Collapse of the Free Syrian Army handed ISIS untold numbers of U.S. arms, tanks, armored personnel carriers, including steel-reinforced Humvees. While never acknowledging the fiasco essentially arming ISIS, Obama continues to rubber stamp the Saudi and Turkish policy of toppling Syrian President Bashar al-Assad, despite driving U.S.-Russian relations to Cold War lows. Obama and Kerry have stubbornly backed the Saudi-funded proxy war against al-Assad, making U.N. Special Envoy Staffan de Mistura’s Geneva peace talks impossible. When 54-year-old Saudi Foreign Minister Adel al-Jubeir insists there can be no peace unless al-Assad leaves Damacus, it doesn’t leave de Mistura much wiggle room. Kerry hasn’t helped matters backing the Saudis at the expense of U.S.-Russian relations. Russian President Vladimir Putin hasn’t wavered one bit in his support of al-Assad.

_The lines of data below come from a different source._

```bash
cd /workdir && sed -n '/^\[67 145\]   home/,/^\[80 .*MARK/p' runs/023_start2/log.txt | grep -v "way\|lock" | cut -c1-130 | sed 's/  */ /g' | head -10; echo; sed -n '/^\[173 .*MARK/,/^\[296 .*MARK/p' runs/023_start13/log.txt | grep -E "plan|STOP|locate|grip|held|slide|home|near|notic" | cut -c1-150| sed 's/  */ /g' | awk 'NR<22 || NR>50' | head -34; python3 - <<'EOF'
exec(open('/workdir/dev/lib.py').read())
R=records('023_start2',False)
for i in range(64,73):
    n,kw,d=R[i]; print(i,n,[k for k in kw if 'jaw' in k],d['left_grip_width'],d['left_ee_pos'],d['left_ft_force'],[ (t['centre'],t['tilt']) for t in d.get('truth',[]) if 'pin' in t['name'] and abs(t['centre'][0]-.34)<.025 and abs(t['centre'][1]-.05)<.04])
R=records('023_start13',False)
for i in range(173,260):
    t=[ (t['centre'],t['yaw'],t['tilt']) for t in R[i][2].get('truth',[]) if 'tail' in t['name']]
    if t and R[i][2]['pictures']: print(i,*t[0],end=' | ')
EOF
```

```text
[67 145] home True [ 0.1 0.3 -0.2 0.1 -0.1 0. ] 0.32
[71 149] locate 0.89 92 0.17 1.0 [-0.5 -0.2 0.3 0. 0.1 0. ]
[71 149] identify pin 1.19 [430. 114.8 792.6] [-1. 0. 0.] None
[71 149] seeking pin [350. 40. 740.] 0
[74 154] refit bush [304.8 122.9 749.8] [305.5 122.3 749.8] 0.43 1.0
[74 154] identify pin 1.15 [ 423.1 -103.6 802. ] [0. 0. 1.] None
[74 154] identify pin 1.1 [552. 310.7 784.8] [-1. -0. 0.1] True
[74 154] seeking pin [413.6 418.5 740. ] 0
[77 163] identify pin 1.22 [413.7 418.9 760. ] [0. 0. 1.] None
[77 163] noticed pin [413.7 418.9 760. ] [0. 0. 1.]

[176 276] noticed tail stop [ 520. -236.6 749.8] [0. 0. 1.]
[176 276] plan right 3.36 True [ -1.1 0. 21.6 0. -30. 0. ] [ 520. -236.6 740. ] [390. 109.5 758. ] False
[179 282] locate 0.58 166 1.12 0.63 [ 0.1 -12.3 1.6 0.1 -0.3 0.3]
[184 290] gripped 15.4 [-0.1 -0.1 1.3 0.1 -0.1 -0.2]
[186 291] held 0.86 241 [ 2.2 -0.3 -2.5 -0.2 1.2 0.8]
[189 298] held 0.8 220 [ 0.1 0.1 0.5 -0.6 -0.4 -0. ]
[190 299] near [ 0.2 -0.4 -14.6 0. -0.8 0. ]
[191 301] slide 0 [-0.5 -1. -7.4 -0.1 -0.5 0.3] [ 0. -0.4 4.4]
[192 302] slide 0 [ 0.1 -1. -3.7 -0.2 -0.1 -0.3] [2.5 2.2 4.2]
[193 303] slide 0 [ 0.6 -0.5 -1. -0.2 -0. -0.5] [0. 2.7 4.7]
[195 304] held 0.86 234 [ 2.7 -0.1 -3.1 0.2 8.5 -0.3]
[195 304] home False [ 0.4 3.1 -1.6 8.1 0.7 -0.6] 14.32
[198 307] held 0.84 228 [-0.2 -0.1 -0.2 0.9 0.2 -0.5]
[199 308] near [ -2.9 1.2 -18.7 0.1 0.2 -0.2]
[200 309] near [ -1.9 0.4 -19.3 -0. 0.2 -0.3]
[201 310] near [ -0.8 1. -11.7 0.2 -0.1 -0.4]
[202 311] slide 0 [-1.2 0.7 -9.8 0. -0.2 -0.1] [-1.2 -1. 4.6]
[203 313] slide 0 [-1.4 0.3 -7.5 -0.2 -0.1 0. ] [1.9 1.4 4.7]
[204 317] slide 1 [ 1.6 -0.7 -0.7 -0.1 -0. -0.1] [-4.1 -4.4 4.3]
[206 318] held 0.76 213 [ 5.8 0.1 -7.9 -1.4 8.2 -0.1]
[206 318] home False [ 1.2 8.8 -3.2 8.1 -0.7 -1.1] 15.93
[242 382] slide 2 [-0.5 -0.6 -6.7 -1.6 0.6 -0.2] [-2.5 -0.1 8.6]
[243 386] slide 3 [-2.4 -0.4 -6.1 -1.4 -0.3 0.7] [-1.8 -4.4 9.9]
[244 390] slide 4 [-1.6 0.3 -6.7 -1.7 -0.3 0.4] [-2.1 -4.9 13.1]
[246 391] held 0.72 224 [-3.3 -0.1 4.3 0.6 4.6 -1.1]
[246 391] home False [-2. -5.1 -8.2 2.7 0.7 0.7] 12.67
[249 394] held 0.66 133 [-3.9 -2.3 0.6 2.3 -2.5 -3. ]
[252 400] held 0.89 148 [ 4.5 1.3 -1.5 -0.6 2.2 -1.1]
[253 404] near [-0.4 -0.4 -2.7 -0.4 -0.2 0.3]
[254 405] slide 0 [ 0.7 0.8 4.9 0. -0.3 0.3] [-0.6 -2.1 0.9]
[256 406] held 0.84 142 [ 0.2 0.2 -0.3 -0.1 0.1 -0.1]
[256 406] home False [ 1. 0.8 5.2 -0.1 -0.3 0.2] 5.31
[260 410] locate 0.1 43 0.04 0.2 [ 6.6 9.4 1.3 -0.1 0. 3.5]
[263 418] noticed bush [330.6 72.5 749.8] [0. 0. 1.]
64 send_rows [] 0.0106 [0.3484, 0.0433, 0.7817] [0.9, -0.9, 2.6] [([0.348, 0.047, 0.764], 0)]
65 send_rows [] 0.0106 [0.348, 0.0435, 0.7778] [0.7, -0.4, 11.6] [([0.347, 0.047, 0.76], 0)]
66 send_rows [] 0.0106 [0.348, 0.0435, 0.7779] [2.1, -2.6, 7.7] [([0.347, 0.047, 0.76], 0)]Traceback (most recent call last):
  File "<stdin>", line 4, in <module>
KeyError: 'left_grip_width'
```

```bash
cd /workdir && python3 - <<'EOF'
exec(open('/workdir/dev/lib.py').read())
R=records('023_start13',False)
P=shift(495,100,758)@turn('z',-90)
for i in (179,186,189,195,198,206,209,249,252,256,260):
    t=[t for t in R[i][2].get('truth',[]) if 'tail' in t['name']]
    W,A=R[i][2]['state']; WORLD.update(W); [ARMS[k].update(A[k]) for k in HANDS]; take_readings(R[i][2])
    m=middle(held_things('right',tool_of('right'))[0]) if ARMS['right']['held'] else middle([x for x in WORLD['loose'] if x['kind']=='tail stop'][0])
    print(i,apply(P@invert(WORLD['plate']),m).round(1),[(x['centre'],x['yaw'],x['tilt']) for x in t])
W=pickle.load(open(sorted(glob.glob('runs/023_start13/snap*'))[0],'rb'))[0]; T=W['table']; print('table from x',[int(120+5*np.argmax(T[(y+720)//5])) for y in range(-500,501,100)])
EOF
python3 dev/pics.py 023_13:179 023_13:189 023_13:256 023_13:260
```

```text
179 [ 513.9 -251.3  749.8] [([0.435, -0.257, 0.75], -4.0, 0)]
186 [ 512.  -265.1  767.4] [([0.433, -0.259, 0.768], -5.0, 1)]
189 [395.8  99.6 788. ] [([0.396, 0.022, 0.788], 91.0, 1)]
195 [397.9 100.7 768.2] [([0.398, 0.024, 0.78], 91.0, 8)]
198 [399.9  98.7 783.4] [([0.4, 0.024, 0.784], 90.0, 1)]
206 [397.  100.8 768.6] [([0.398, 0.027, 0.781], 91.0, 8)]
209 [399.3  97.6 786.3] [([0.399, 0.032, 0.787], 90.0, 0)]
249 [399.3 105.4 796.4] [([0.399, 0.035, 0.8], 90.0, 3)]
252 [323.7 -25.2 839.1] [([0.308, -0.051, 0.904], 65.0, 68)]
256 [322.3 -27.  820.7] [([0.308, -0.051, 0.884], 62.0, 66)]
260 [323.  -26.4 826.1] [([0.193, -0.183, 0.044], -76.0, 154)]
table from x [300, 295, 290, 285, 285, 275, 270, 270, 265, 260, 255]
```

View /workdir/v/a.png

Operating on a shaky Feb. 27 ceasefire, Saudi rebel groups, led by Jaysh al-Islam, weren’t happy when its founder 44-year-old Sheikh Zahran Alloush was killed by a Russian air strike Dec. 25, 2015. While his brother Mohammed took over, Russian air strikes nearly wiped out the Saudi-funded rebel groups before reluctantly agreeing to the Feb. 27 ceasefire. Obama and Kerry haven’t helped U.N. Special Envoy Staffan de Mistura’s Geneva peace talks backing the Saudi proxy war to topple al-Assad. Withdrawing Russian forces March 15, Obama and Kerry hoped Putin changed his mind backing al-Assad. Unlike Obama and Kerry, Putin has been remarkably consistent backing al-Assad’s Shiite government. Meeting with Putin and Russian Foreign Minister Sergei Lavrov March 24 at the Kremlin, Kerry failed to convince Putin to toss his long-time ally al-Assad under the bus.

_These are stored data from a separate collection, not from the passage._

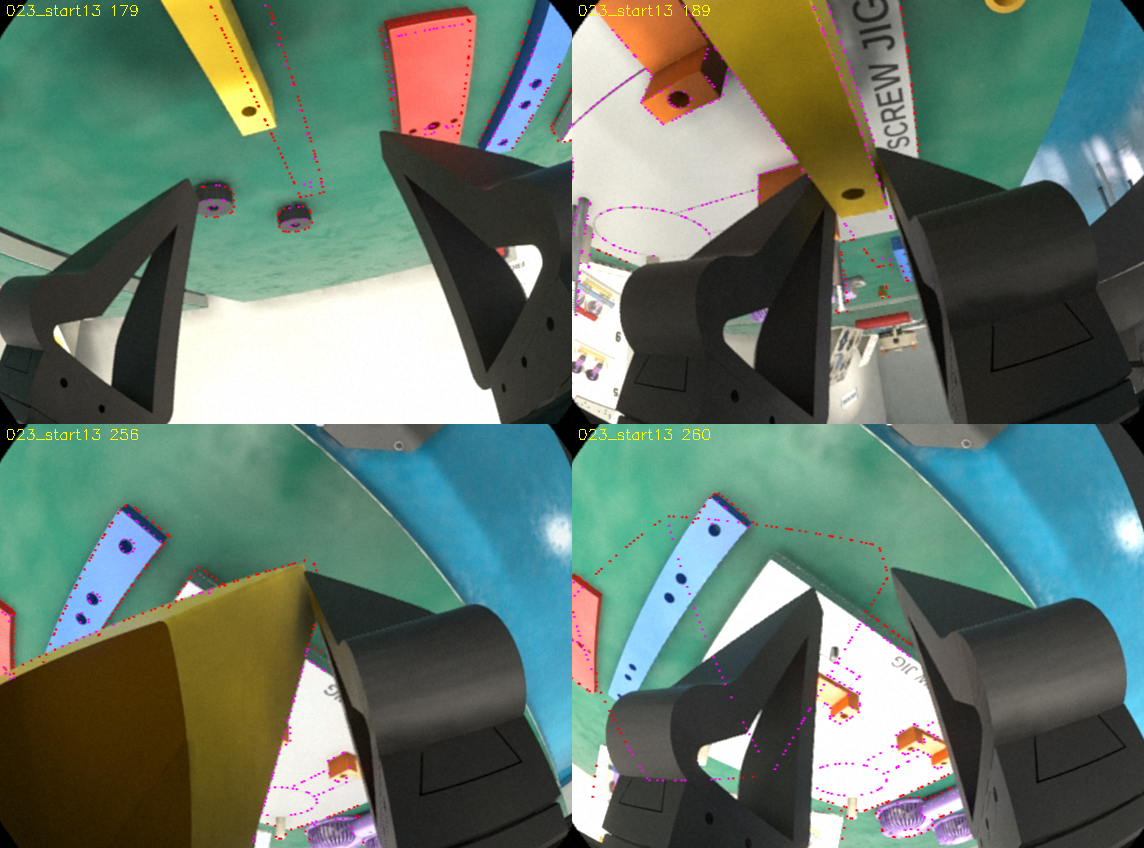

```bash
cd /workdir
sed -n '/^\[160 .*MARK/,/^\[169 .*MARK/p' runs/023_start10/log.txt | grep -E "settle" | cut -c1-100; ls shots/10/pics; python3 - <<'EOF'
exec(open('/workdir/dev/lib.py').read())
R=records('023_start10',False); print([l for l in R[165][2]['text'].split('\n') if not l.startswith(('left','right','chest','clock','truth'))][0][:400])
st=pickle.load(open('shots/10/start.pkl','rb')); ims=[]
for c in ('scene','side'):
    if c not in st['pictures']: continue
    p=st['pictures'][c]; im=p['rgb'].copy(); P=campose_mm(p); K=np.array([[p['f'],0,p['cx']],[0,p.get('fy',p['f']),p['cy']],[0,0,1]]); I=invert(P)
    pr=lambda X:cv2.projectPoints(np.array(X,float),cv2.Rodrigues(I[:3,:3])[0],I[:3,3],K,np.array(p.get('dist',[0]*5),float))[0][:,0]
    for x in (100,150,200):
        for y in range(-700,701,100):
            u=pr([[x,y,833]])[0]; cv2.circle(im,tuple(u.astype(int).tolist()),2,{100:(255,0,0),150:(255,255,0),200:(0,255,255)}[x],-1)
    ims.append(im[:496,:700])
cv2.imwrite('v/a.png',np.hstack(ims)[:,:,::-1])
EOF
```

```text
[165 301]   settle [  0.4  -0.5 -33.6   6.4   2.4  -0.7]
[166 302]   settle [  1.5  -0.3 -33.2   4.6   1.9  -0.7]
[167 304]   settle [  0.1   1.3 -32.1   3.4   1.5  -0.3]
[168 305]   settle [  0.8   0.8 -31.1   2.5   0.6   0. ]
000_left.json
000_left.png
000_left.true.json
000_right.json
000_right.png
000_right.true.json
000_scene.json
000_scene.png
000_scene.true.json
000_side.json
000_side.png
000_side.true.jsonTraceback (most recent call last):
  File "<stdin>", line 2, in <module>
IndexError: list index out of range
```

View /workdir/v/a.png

Responding the April 3 Panama Papers scandal involving offshore tax havens and money laundering, Putin blamed the U.S. for the smear, stating it was because of his success in reinforcing the legitimate sovereignty of Syrian President Bashar al-Assad. Why Obama and Kerry thought Putin changed his mind on al-Assad is anyone’s guess. “In the coming weeks and months, the coalition will worke with Iraq to turn up the pressure even further. We will continue targeting and taking out [ISIS’s] leaders, and we will train local forces to take and hold more ground,” said Kerry, addressing recent reports that the Iraqi Army cut-and-ran around Mosul. Kerry needs to address Turkey’s air strikes against the U.S.-backed Kurdish YPG forces, the best hope in battling ISIS in Syria and Iraq. Turkish President Recep Tayyip Erdogan equates the YPG with the Kurdish PKK, considered a terror group by Ankara.

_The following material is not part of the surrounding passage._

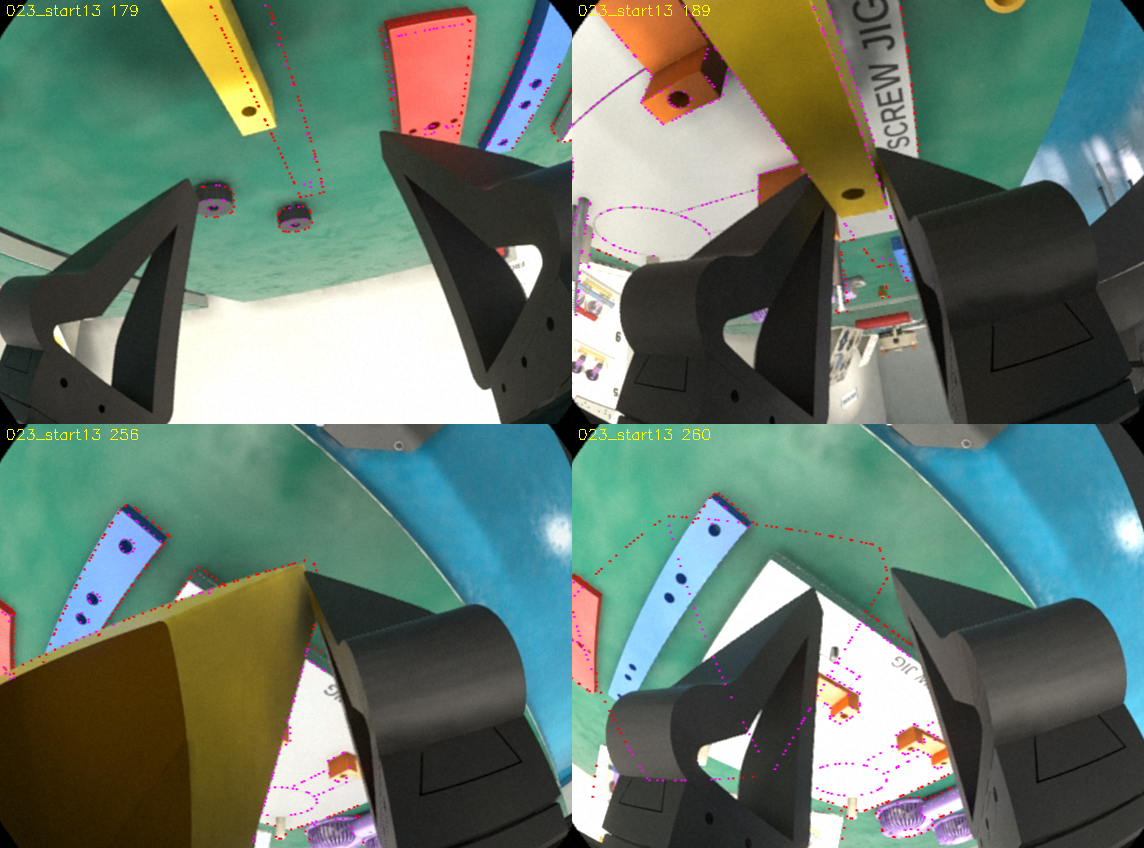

Kerry must do more than bring empty promises to Baghdad, whose beleaguered military needs all the help its can get. Unwilling to confront Turkey, the White House employs a “circular firing squad” policy, backing Saudi Arabia’s proxy war against al-Assad, and, doing nothing to stop Turkey’s attacks against the Kurds. Without confronting Ankara and Riyadh, it’s unrealistic to think de Mistura’s Geneva peace efforts can accomplish anything. Obama’s Syrian policy undermines any coherent attempt to defeat ISIS. Nether Turkey nor Saudi Arabia are invested in evicting ISIS from Iraq and Syria. Allowing the Turks to attack the Kurds runs counter to Obama’s stated goal of defeating ISIS. Instead of pandering to the Saudis and Turks, the White House needs align U.S. foreign policy with Putin, letting al-Assad stay put while doubling down on eliminating ISIS.